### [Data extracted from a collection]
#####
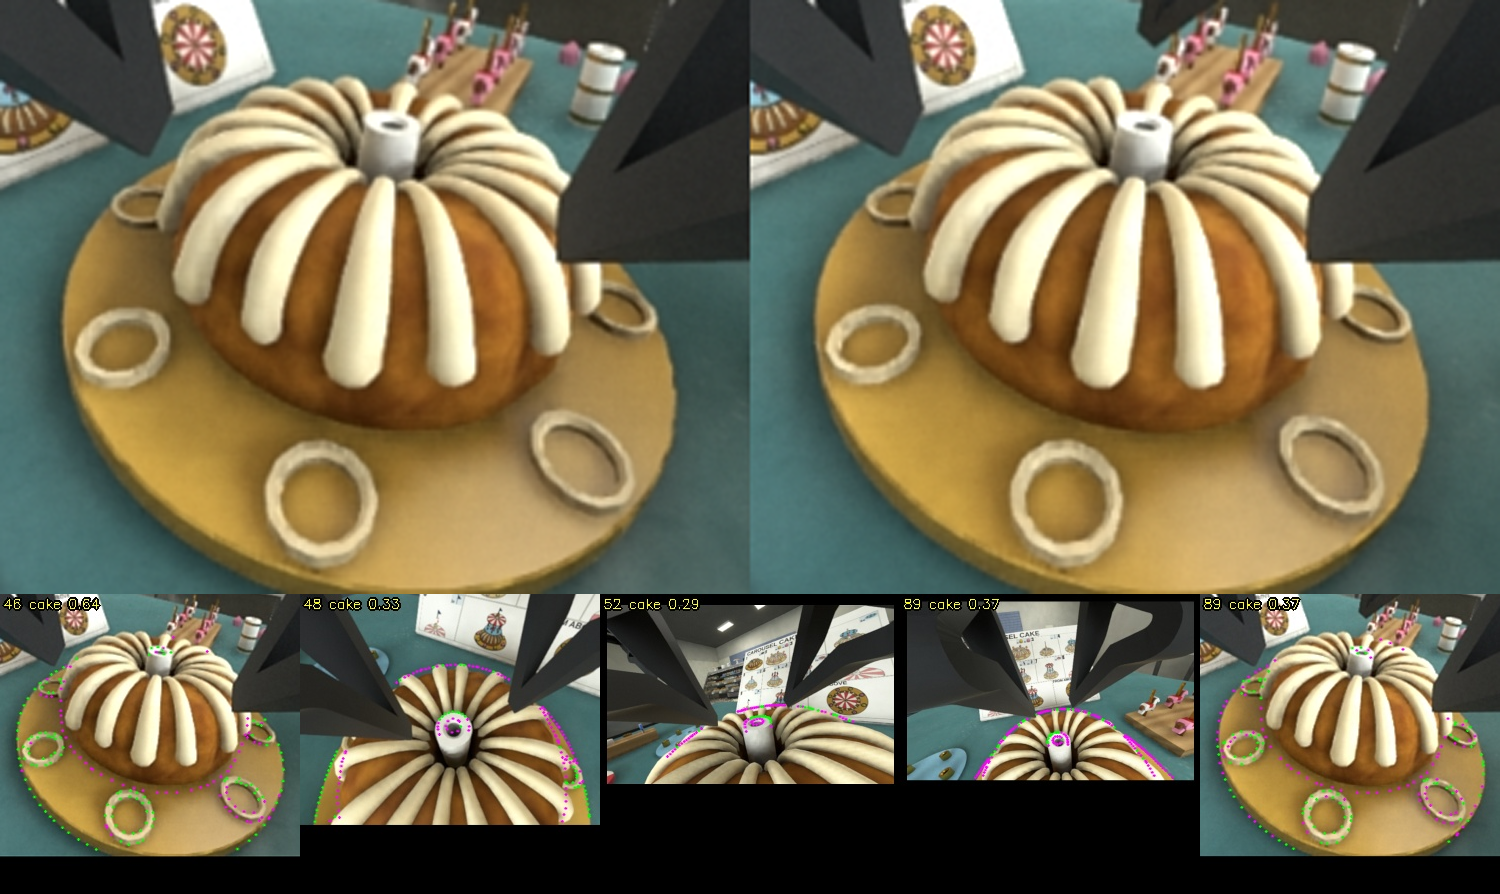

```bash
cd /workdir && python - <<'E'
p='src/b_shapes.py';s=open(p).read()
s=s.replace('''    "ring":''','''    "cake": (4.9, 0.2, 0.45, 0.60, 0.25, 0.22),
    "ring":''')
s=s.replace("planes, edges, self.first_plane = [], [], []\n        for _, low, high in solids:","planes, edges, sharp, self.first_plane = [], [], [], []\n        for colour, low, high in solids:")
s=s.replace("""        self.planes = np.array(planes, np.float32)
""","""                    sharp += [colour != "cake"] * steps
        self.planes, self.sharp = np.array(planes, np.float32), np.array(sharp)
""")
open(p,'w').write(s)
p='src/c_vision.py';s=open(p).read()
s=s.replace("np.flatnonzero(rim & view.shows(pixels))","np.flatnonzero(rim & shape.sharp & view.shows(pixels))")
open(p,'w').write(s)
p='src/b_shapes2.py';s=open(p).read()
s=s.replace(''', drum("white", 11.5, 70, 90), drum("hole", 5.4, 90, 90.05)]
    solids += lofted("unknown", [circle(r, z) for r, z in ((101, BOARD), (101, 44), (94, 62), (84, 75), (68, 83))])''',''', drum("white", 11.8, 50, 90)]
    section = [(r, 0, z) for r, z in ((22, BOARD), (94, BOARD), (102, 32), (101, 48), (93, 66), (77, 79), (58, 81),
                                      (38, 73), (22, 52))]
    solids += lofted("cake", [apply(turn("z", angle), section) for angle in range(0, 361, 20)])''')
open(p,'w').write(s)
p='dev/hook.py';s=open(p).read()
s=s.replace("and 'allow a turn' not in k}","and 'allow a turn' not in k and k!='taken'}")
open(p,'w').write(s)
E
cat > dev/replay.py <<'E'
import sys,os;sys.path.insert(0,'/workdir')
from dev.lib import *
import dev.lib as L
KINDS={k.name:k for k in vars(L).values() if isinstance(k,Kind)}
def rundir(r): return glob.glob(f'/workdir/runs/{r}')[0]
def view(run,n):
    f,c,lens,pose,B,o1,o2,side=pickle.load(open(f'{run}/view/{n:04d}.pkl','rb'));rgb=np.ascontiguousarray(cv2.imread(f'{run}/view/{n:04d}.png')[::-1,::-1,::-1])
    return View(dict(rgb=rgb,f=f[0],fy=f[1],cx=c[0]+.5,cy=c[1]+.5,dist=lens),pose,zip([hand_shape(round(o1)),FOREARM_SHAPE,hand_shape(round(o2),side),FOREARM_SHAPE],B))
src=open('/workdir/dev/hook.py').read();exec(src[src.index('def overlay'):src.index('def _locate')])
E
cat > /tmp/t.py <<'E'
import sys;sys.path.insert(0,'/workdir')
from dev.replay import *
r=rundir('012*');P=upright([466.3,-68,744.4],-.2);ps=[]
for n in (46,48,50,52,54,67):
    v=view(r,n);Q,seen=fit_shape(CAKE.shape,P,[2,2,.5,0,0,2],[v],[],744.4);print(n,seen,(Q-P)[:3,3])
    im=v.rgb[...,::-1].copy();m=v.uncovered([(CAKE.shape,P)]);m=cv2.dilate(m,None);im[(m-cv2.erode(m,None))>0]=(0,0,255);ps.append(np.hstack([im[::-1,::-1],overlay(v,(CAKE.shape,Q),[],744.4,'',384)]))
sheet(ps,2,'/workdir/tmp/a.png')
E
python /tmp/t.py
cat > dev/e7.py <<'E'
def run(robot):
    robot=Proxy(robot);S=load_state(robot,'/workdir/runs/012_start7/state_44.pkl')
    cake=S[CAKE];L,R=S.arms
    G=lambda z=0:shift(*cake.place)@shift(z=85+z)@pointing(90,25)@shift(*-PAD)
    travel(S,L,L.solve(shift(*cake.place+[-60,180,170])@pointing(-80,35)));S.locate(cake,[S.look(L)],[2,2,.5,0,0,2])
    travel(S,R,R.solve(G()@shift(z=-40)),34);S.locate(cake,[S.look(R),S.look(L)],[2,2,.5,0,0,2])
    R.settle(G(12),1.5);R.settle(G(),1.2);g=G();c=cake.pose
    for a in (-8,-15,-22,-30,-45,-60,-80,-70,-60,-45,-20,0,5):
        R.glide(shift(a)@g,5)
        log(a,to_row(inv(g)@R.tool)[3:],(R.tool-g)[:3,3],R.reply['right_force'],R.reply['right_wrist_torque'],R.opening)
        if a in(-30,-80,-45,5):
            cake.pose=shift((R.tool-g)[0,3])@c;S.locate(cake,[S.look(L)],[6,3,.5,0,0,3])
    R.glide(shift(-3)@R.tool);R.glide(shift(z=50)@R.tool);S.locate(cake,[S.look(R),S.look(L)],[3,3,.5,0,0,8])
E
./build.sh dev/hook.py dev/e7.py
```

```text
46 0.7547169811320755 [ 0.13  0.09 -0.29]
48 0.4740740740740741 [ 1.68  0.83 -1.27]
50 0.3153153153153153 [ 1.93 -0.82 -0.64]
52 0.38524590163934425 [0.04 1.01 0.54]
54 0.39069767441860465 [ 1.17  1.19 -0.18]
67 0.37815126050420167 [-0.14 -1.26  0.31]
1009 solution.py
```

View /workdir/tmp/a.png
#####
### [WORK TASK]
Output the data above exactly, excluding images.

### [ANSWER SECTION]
```bash
cd /workdir && python - <<'E'
p='src/b_shapes.py';s=open(p).read()
s=s.replace('''    "ring":''','''    "cake": (4.9, 0.2, 0.45, 0.60, 0.25, 0.22),
    "ring":''')
s=s.replace("planes, edges, self.first_plane = [], [], []\n        for _, low, high in solids:","planes, edges, sharp, self.first_plane = [], [], [], []\n        for colour, low, high in solids:")
s=s.replace("""        self.planes = np.array(planes, np.float32)
""","""                    sharp += [colour != "cake"] * steps
        self.planes, self.sharp = np.array(planes, np.float32), np.array(sharp)
""")
open(p,'w').write(s)
p='src/c_vision.py';s=open(p).read()
s=s.replace("np.flatnonzero(rim & view.shows(pixels))","np.flatnonzero(rim & shape.sharp & view.shows(pixels))")
open(p,'w').write(s)
p='src/b_shapes2.py';s=open(p).read()
s=s.replace(''', drum("white", 11.5, 70, 90), drum("hole", 5.4, 90, 90.05)]
    solids += lofted("unknown", [circle(r, z) for r, z in ((101, BOARD), (101, 44), (94, 62), (84, 75), (68, 83))])''',''', drum("white", 11.8, 50, 90)]
    section = [(r, 0, z) for r, z in ((22, BOARD), (94, BOARD), (102, 32), (101, 48), (93, 66), (77, 79), (58, 81),
                                      (38, 73), (22, 52))]
    solids += lofted("cake", [apply(turn("z", angle), section) for angle in range(0, 361, 20)])''')
open(p,'w').write(s)
p='dev/hook.py';s=open(p).read()
s=s.replace("and 'allow a turn' not in k}","and 'allow a turn' not in k and k!='taken'}")
open(p,'w').write(s)
E
cat > dev/replay.py <<'E'
import sys,os;sys.path.insert(0,'/workdir')
from dev.lib import *
import dev.lib as L
KINDS={k.name:k for k in vars(L).values() if isinstance(k,Kind)}
def rundir(r): return glob.glob(f'/workdir/runs/{r}')[0]
def view(run,n):
    f,c,lens,pose,B,o1,o2,side=pickle.load(open(f'{run}/view/{n:04d}.pkl','rb'));rgb=np.ascontiguousarray(cv2.imread(f'{run}/view/{n:04d}.png')[::-1,::-1,::-1])
    return View(dict(rgb=rgb,f=f[0],fy=f[1],cx=c[0]+.5,cy=c[1]+.5,dist=lens),pose,zip([hand_shape(round(o1)),FOREARM_SHAPE,hand_shape(round(o2),side),FOREARM_SHAPE],B))
src=open('/workdir/dev/hook.py').read();exec(src[src.index('def overlay'):src.index('def _locate')])
E
cat > /tmp/t.py <<'E'
import sys;sys.path.insert(0,'/workdir')
from dev.replay import *
r=rundir('012*');P=upright([466.3,-68,744.4],-.2);ps=[]
for n in (46,48,50,52,54,67):
    v=view(r,n);Q,seen=fit_shape(CAKE.shape,P,[2,2,.5,0,0,2],[v],[],744.4);print(n,seen,(Q-P)[:3,3])
    im=v.rgb[...,::-1].copy();m=v.uncovered([(CAKE.shape,P)]);m=cv2.dilate(m,None);im[(m-cv2.erode(m,None))>0]=(0,0,255);ps.append(np.hstack([im[::-1,::-1],overlay(v,(CAKE.shape,Q),[],744.4,'',384)]))
sheet(ps,2,'/workdir/tmp/a.png')
E
python /tmp/t.py
cat > dev/e7.py <<'E'
def run(robot):
    robot=Proxy(robot);S=load_state(robot,'/workdir/runs/012_start7/state_44.pkl')
    cake=S[CAKE];L,R=S.arms
    G=lambda z=0:shift(*cake.place)@shift(z=85+z)@pointing(90,25)@shift(*-PAD)
    travel(S,L,L.solve(shift(*cake.place+[-60,180,170])@pointing(-80,35)));S.locate(cake,[S.look(L)],[2,2,.5,0,0,2])
    travel(S,R,R.solve(G()@shift(z=-40)),34);S.locate(cake,[S.look(R),S.look(L)],[2,2,.5,0,0,2])
    R.settle(G(12),1.5);R.settle(G(),1.2);g=G();c=cake.pose
    for a in (-8,-15,-22,-30,-45,-60,-80,-70,-60,-45,-20,0,5):
        R.glide(shift(a)@g,5)
        log(a,to_row(inv(g)@R.tool)[3:],(R.tool-g)[:3,3],R.reply['right_force'],R.reply['right_wrist_torque'],R.opening)
        if a in(-30,-80,-45,5):
            cake.pose=shift((R.tool-g)[0,3])@c;S.locate(cake,[S.look(L)],[6,3,.5,0,0,3])
    R.glide(shift(-3)@R.tool);R.glide(shift(z=50)@R.tool);S.locate(cake,[S.look(R),S.look(L)],[3,3,.5,0,0,8])
E
./build.sh dev/hook.py dev/e7.py
```

```text
46 0.7547169811320755 [ 0.13  0.09 -0.29]
48 0.4740740740740741 [ 1.68  0.83 -1.27]
50 0.3153153153153153 [ 1.93 -0.82 -0.64]
52 0.38524590163934425 [0.04 1.01 0.54]
54 0.39069767441860465 [ 1.17  1.19 -0.18]
67 0.37815126050420167 [-0.14 -1.26  0.31]
1009 solution.py
```

View /workdir/tmp/a.png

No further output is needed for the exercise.